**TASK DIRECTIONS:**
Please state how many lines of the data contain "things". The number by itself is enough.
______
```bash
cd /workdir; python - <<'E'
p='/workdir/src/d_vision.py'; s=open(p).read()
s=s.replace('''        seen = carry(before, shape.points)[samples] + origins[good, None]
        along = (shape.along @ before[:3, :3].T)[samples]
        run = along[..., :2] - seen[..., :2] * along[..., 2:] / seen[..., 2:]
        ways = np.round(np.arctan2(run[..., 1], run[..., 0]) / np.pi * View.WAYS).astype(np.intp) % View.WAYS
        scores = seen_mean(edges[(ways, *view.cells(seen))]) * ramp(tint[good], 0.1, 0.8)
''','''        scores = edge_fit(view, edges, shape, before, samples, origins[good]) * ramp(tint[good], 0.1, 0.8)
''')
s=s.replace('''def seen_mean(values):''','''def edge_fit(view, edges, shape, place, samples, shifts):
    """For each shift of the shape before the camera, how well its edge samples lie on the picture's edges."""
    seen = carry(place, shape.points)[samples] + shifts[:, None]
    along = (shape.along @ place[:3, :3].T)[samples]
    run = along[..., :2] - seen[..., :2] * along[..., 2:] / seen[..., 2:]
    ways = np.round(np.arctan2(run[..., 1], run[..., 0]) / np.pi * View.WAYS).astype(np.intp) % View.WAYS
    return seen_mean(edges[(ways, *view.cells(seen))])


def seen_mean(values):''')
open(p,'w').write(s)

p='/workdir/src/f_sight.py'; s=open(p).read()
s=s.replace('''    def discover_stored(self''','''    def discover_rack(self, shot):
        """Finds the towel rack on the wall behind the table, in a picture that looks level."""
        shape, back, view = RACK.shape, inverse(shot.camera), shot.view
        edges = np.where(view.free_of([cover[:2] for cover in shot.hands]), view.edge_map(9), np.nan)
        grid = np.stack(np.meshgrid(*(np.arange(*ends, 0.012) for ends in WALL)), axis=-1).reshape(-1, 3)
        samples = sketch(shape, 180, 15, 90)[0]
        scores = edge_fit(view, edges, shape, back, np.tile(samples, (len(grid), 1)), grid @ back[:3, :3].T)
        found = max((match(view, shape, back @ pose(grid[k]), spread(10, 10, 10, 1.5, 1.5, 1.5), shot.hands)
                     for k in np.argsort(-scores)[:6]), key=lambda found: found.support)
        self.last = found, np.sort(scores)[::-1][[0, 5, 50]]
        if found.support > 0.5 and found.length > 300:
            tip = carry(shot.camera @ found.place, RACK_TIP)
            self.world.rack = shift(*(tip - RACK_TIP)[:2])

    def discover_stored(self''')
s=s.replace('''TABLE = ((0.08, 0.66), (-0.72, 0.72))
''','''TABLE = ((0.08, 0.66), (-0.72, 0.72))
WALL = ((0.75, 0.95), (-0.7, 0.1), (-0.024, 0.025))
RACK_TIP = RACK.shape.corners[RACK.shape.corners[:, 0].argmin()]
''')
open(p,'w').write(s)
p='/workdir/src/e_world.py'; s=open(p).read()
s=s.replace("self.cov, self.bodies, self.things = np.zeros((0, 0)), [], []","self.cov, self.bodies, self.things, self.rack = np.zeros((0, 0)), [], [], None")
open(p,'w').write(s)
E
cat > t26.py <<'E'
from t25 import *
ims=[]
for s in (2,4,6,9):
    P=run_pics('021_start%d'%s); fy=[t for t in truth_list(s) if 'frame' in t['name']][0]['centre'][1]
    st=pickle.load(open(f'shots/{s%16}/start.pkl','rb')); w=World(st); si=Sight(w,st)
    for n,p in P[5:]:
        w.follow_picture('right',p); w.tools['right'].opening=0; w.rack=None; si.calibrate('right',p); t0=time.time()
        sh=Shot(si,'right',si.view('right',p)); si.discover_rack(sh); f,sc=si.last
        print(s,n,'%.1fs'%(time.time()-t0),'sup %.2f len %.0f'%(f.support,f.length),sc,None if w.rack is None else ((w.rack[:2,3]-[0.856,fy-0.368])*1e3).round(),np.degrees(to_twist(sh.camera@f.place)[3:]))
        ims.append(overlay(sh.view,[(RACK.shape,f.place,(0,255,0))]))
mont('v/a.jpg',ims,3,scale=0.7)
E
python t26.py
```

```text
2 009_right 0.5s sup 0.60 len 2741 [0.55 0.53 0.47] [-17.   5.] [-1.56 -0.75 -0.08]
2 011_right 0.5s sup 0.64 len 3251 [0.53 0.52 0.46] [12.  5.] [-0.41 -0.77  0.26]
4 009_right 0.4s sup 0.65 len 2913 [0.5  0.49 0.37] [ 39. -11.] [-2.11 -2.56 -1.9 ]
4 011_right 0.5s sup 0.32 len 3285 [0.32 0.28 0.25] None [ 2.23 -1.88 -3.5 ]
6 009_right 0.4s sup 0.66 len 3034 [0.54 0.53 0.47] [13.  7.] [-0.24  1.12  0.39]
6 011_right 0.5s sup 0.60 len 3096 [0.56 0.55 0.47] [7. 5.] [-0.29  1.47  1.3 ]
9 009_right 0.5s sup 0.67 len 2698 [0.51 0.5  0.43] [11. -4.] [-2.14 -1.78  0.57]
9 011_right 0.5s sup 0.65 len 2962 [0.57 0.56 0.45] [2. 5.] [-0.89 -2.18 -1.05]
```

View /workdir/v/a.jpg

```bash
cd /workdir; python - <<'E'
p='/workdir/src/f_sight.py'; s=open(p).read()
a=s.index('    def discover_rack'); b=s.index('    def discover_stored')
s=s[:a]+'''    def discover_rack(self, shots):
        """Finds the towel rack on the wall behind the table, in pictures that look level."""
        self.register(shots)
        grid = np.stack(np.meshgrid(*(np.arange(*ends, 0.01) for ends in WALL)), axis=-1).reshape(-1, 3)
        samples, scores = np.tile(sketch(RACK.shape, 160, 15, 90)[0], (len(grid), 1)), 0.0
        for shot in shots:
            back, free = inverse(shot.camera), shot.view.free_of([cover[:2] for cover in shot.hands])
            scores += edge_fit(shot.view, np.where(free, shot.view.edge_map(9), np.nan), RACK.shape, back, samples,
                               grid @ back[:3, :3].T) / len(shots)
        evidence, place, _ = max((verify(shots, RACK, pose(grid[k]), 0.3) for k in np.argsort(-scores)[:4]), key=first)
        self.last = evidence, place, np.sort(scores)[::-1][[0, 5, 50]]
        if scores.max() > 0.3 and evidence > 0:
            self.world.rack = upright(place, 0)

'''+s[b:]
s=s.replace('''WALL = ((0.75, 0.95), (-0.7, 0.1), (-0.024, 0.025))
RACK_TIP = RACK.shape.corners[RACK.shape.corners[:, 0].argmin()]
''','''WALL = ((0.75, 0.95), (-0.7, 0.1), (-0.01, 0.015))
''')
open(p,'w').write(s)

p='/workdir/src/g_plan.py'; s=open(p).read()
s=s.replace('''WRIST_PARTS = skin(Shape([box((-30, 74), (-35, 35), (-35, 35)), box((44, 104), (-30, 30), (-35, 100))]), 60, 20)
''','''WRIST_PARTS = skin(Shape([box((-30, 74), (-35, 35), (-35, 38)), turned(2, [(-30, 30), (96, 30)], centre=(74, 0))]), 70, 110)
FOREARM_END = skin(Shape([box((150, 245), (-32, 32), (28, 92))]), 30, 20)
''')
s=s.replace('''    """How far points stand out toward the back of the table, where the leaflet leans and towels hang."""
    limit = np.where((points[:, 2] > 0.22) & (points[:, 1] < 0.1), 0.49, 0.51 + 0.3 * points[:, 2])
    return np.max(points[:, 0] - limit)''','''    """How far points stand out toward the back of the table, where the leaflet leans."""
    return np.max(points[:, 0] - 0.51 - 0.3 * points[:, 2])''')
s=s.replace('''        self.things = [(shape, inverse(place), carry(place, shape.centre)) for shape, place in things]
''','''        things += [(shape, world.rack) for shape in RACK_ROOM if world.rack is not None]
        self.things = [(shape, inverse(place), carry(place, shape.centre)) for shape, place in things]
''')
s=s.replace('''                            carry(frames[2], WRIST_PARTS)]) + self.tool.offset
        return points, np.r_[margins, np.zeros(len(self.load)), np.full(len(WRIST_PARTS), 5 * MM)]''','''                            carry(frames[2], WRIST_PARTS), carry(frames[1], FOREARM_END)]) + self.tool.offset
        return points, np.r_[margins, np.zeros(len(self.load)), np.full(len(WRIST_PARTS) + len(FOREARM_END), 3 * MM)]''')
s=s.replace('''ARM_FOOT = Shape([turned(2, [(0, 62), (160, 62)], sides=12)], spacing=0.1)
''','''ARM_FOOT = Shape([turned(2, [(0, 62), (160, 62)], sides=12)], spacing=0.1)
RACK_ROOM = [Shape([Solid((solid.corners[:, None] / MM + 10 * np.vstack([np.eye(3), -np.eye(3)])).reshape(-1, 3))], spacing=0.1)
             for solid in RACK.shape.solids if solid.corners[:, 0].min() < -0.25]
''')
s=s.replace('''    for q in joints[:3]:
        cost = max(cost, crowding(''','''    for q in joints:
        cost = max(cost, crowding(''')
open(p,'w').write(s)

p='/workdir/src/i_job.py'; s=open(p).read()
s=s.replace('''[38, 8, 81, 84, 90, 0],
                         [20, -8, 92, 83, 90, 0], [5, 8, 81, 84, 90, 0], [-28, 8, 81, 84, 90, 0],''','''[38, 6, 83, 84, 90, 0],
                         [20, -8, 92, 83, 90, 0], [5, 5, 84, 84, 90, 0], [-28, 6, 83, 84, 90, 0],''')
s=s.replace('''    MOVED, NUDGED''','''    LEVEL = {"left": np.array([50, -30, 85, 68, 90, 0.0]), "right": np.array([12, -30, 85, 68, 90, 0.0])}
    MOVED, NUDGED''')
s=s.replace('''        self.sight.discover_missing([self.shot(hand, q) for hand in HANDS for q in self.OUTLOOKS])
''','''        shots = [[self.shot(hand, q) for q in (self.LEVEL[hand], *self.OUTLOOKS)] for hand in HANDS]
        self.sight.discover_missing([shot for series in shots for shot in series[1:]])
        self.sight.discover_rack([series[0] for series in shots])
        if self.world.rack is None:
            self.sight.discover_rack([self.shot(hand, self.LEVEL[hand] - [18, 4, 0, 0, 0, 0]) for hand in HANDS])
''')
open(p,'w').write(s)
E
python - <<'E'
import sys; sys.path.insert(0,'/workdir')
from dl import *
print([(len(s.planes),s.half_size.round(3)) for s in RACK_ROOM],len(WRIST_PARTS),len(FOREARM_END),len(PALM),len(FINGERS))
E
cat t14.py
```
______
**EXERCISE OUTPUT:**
4